Estava-mos no início dos anos 50, a Europa procurava erguer-se dos escombros da 2ª Grande Guerra.
Em Portugal, o Estado Novo estava em força, com todos os seus meios dedicados ao silenciar das vozes incómodas ao regime, tarefa destinada à PIDE, que tinha lançado os seus tentáculos a todos os lugares, recorrendo-se dos seus informadores locais, a que o povo chamava de “bufos”.
Na Ribeira esses senhores também “ mostraram os dentes “ chegando mesmo a morder em alguns seus conterrâneos, com quem não simpatizavam.
O padre da freguesia tinha instituído “ as Rondas”, uma espécie de visitas cirúrgicas que efectuava ao domingo, percorrendo os vários lugares da paróquia, à procura de casais de namorados.
Nesse tempo o namoro era feito à porta de casa, na ida à fonte ou nos largos existentes nos vários lugares, sempre bastante acompanhados e sob a vigia discreta das mães ou tias.
Nessas “ rondas”, quando alguém era interceptado, já sabia que podia contar com o interrogatório da praxe e no domingo seguinte o seu nome seria sentenciado no altar, como forma de represália pelo atentado à moral e bons costumes defendidos pelos cânones do estado novo e seus algozes.
É também sabido que sempre que estes nomes eram divulgados nas missas domingueiras, andavam desde logo nas bocas das “línguas puras”, sim essas que não saíam das filas para a comunhão, durante toda a semana.
Por outro lado, o padre “Melro”, como era conhecido o reverendo Manuel Joaquim Gomes, apesar de constantemente criticado em surdina, raramente era contestado, com medo das represálias que daí poderiam advir, contudo vamos recordar um episódio que me parece digno de ficar para a memória colectiva deste povo.
Tinha chegado à freguesia, mais propriamente ao lugar de Crasto, Abeilard Morais, recém-chegado de Angola, onde se tinha aposentado do posto de Chefe do Posto Administrativo, foi instalar-se na Quinta de Júlio Pereira Pinto, ali bem perto do Largo da Cruz de Pedra.
Depressa se fez passar a notícia da sua chegada, não era pessoa de muitas conversas, procurando muitas vezes os seus amigos de confiança, Aníbal da Cruz, o bota dos Alfanados, o professor Nascimento e pouco mais.
Era uma pessoa que gozava de um respeito, que invejava muitos que tantos se esforçavam por conseguir esse estatuto e morreram sem o conseguir.
Uma certa manhã, apareceu na sua casa em Crasto, a comissão fabriqueira da Ribeira com um abaixo-assinado para levar ao Bispo de Braga, propondo o afastamento do padre “Melro” desta freguesia.
Depois de ler com atenção, proferiu a sua opinião que soou ao ouvido dos proponentes como uma sentença; Dizia então : Não assino!

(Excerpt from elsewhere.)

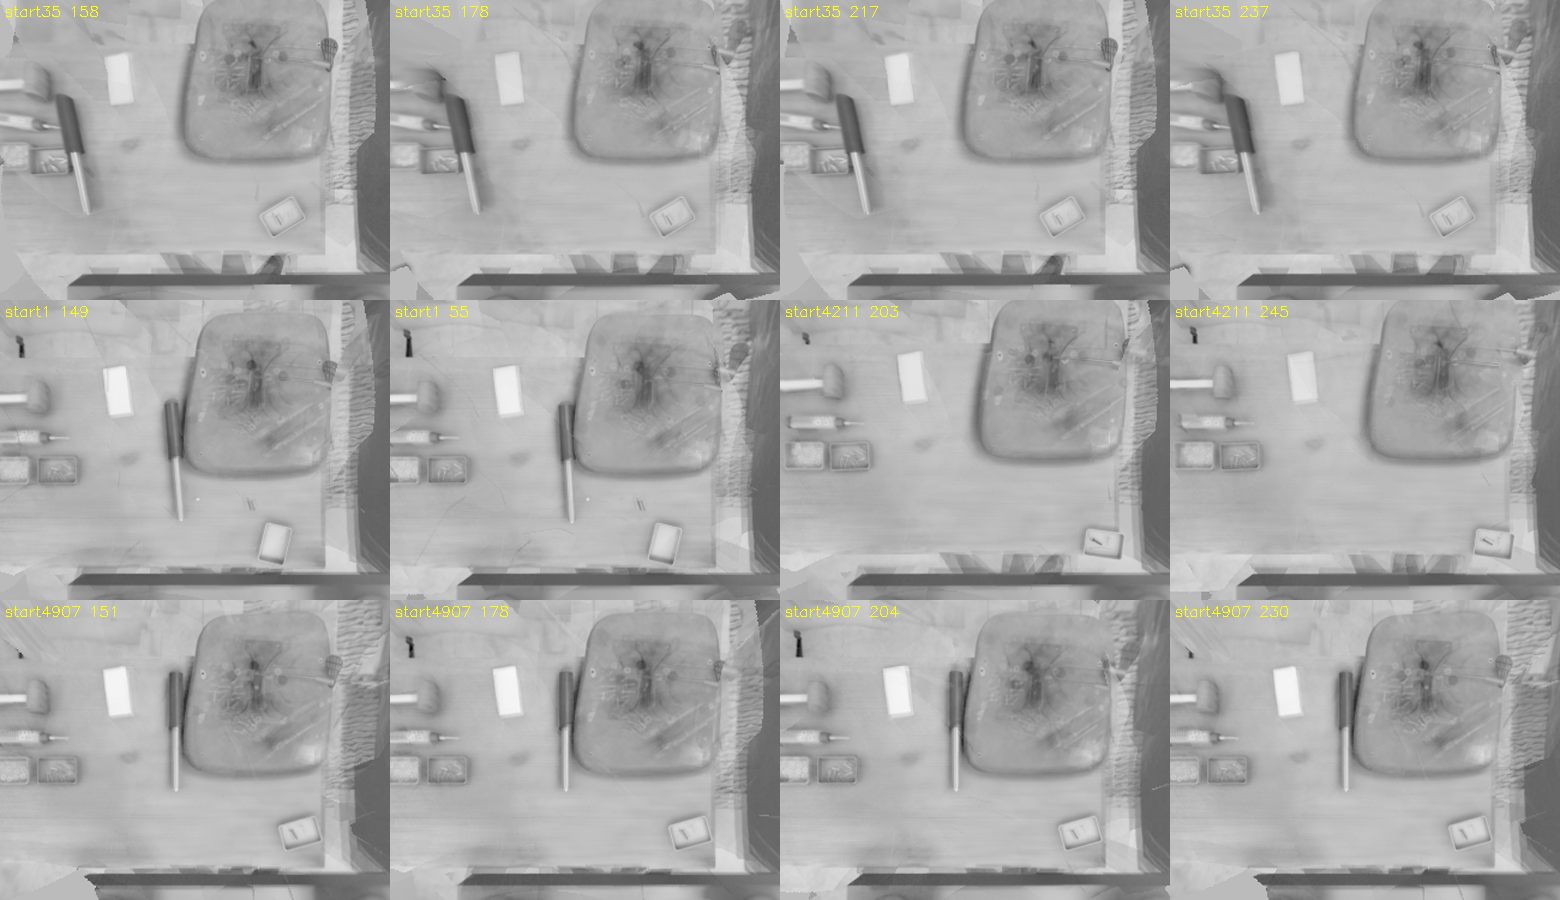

Quando o foram chamar para cá, eu não fui consultado, nem me pediram a opinião! Alem do mais, Este já o conheço, sem muito bem como lidar com ele; Outro que para cá venha ainda tenho de o estudar, por isso não vale a pena!
Sem argumentos perante tão incisiva resposta os acólitos da igreja retiraram-se deixando cair o propósito de “ escorraçar “ o padre, que acabou por terminar os seus dias nesta freguesia muitos anos depois deste episódio.